Shoney's Shareholders' Committee Announces Preliminary Filings With the Securities and Exchange Commission

    ATLANTA, June 16 /PRNewswire/ -- The Shoney's Shareholders' Committee
 announced today that it is making preliminary filings with the Securities and
 Exchange Commission with respect to a solicitation of Agent Designations to
 call a special meeting of Shoney's shareholders, as well as proxy materials
 for the proposed special meeting.
     The Shoney's Shareholders' Committee, which is composed of two
 shareholders, Raymond D. Schoenbaum and Betty J. Schoenbaum, collectively is
 the beneficial owner of 3,866,971 shares or approximately 8.0% of Shoney's
 outstanding common stock, and is the second largest shareholder of the
 Company.  According to Shoney's bylaws and the Tennessee Business Corporation
 Act, to call a special meeting requires demands from shareholders representing
 at least 10% of Shoney's common stock.
     The Committee's members, Raymond D. Schoenbaum and Betty J. Schoenbaum,
 are respectively the son and wife of Alex Schoenbaum, who founded Shoney's in
 1947 and served as its first Chairman.
     At the special meeting, if called, the Committee would, among other
 things, seek to:
 
     -- Remove and replace the seven-member Shoney's Board of Directors with
 its own slate of nominees.
     -- Repeal any and all amendments to the Company's bylaws since February
 18, 1996 except for those which were approved by a shareholder vote and those
 which under law cannot be repealed by the shareholders.

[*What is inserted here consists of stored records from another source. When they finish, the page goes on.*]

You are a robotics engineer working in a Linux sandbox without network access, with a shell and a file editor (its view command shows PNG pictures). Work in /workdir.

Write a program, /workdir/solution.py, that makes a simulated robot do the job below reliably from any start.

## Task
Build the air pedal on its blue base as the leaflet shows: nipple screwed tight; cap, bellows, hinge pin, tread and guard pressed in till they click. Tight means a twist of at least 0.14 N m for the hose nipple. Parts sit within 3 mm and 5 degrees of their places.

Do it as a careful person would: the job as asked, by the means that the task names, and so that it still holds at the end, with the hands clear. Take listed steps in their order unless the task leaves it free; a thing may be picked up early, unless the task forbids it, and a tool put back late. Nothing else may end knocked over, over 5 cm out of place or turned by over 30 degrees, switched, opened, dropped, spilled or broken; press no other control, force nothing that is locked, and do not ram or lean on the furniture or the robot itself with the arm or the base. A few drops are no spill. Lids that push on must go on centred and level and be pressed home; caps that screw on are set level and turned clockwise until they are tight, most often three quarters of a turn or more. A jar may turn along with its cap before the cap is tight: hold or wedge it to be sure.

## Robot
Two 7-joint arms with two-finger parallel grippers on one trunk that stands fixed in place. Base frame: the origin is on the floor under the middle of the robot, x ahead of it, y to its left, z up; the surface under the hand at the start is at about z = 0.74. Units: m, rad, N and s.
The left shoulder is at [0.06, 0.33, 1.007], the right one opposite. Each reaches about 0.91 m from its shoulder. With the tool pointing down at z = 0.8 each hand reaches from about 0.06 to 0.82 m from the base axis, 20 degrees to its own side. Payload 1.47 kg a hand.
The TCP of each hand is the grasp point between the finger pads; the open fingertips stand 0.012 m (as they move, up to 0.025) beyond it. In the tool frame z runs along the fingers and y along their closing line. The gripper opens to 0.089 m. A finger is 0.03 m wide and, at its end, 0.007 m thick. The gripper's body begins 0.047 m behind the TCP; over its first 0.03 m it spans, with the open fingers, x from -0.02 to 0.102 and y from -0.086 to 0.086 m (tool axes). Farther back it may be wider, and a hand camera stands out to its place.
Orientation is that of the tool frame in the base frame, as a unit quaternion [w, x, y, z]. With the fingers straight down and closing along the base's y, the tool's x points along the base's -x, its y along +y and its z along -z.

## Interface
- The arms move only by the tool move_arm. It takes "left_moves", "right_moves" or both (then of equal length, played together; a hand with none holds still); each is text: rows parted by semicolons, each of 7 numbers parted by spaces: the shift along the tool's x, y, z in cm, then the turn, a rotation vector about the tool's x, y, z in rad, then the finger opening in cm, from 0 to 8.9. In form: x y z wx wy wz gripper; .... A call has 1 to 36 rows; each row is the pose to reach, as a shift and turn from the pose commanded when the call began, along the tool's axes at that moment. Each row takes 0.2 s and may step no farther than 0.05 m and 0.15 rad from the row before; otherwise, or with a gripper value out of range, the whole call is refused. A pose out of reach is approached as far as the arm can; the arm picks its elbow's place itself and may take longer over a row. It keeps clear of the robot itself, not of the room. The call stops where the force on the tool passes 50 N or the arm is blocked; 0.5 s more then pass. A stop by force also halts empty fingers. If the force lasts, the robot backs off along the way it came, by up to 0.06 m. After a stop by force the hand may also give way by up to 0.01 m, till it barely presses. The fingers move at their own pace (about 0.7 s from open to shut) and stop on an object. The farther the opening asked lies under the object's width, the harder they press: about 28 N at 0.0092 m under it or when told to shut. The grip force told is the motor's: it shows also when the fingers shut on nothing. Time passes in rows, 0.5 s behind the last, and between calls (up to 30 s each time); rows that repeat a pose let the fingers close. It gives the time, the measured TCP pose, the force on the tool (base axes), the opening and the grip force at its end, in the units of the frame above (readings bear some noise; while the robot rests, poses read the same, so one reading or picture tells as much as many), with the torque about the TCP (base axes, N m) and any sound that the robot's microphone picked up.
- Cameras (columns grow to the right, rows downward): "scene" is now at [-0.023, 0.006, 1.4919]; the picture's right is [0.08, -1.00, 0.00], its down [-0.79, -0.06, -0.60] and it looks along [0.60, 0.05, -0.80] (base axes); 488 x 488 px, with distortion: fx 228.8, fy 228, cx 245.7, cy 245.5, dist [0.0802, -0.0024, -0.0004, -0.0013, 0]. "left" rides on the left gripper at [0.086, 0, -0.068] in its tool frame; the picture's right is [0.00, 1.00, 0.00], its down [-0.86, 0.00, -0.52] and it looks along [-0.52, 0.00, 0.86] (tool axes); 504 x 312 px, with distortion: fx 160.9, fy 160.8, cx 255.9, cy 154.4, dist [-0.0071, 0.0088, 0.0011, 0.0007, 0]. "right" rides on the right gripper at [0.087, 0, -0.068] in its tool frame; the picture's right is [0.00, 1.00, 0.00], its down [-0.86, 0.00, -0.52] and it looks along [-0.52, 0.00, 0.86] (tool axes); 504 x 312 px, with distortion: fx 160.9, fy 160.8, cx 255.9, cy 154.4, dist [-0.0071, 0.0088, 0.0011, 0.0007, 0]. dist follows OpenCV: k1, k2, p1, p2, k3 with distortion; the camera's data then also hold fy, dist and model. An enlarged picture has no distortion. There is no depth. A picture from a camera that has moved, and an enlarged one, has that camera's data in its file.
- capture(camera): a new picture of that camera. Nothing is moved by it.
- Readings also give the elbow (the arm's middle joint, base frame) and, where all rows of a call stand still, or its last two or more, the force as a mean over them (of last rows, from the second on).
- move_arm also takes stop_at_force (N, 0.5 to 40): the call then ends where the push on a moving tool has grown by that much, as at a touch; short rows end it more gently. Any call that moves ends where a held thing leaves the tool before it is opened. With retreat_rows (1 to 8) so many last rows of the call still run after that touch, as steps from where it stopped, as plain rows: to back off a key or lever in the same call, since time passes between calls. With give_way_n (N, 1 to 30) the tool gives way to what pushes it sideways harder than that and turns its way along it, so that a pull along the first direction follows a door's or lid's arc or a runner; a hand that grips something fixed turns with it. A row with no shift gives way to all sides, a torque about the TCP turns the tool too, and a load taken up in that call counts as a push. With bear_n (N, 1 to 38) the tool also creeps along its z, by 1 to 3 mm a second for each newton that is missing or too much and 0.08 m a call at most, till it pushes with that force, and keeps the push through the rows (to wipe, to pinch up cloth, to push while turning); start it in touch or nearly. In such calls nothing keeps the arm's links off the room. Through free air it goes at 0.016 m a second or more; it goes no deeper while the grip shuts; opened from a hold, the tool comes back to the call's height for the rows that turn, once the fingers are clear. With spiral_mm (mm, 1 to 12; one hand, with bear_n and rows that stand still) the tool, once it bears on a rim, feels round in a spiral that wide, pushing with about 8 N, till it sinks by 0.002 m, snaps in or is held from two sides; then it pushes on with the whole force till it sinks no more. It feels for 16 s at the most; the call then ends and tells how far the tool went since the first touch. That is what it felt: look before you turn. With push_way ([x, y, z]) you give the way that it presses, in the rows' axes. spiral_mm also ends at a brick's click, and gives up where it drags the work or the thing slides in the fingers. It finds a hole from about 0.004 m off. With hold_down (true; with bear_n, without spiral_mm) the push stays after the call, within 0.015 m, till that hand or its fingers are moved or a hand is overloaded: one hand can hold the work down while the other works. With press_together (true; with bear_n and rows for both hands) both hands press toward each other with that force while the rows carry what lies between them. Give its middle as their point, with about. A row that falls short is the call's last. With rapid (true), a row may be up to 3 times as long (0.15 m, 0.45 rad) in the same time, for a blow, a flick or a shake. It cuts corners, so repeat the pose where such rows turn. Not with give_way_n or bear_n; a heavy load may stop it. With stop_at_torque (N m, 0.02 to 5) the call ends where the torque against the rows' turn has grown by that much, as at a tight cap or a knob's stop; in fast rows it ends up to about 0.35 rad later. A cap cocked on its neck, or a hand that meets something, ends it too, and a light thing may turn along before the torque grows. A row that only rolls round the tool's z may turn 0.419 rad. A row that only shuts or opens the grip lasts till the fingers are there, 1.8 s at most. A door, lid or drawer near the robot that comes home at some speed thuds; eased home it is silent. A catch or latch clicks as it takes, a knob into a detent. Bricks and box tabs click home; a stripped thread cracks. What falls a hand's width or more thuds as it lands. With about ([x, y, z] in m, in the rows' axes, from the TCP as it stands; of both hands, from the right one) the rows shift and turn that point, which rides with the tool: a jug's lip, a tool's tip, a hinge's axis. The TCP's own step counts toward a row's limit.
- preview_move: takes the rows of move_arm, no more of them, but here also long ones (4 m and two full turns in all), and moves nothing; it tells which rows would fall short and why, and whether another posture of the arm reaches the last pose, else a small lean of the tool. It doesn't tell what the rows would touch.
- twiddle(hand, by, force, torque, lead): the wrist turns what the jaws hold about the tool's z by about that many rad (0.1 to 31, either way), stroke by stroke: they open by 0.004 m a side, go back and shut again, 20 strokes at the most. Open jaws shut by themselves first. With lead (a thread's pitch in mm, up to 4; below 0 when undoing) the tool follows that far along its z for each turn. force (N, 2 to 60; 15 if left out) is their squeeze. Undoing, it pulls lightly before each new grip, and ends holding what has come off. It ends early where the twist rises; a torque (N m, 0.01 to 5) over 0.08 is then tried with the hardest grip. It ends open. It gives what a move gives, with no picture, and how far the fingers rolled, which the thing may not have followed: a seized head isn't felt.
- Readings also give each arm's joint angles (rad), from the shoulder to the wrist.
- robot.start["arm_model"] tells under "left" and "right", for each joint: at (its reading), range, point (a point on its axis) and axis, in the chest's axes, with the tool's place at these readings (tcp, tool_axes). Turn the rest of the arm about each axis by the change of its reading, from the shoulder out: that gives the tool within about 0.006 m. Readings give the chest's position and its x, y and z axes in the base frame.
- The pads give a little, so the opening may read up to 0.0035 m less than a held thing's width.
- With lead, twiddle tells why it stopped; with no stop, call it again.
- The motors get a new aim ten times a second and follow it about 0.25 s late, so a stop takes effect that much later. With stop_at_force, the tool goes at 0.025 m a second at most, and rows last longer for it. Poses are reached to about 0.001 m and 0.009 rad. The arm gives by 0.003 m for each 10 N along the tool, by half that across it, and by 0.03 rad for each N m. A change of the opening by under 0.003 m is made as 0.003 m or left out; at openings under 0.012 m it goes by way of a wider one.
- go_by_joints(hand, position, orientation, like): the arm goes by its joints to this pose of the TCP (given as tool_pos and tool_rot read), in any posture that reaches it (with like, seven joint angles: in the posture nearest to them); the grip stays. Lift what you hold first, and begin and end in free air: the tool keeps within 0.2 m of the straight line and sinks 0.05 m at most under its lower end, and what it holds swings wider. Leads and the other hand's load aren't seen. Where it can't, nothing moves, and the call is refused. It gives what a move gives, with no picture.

     -- Amend the bylaws to fix the number of directors at seven, and to
 prohibit any change in the size of the Board without shareholder approval.
 
     Raymond D. Schoenbaum and Betty J. Schoenbaum jointly commented, "As
 stated in our recent 13D filings and in a letter to the Shoney's Board, we
 have been disappointed with Shoney's operating performance and stock price in
 recent years.  Shoney's share value dropped nearly 80% in the period from
 October 29, 1993 to April 25, 1997 (the date on which we filed our first 13D
 indicating that we were exploring our options regarding our investment in
 Shoney's) -- a period in which the S&P 500 and the S&P Restaurants Index
 respectively increased 63.6% and 66.8%."  "We believe," they continued, "this
 astonishing loss of shareholder value is directly related to the deterioration
 of the quality of many Shoney's restaurants and Shoney's overall reputation in
 the marketplace, for which the current Board and management must accept
 responsibility.  As the son and wife of Alex Schoenbaum, Shoney's founder, we
 regard Shoney's as a legacy of our family and its struggles in recent years
 have been personally very distressing to us."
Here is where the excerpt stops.